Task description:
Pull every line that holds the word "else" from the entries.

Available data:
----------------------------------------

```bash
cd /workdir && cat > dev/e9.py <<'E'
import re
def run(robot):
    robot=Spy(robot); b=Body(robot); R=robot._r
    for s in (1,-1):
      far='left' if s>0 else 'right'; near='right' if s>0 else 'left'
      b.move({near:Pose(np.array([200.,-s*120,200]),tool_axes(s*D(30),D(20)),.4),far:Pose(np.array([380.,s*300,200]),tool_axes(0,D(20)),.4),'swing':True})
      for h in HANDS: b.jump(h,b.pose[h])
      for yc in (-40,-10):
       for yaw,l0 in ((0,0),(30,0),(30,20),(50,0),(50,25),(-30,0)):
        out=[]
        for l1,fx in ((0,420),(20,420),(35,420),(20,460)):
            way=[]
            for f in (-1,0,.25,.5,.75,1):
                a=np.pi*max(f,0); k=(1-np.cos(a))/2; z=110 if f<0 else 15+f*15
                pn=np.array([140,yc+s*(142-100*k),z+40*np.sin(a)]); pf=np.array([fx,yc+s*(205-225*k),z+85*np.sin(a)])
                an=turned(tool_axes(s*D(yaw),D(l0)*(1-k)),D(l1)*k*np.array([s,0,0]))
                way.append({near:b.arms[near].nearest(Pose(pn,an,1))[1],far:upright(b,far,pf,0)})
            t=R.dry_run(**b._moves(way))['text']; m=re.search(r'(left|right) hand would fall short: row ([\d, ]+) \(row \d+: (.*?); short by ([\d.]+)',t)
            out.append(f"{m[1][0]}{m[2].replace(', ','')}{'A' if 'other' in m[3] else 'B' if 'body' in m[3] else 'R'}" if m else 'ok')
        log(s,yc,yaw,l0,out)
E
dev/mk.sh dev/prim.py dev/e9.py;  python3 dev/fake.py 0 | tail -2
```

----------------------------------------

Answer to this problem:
      far='left' if s>0 else 'right'; near='right' if s>0 else 'left'
                a=np.pi*max(f,0); k=(1-np.cos(a))/2; z=110 if f<0 else 15+f*15
            out.append(f"{m[1][0]}{m[2].replace(', ','')}{'A' if 'other' in m[3] else 'B' if 'body' in m[3] else 'R'}" if m else 'ok')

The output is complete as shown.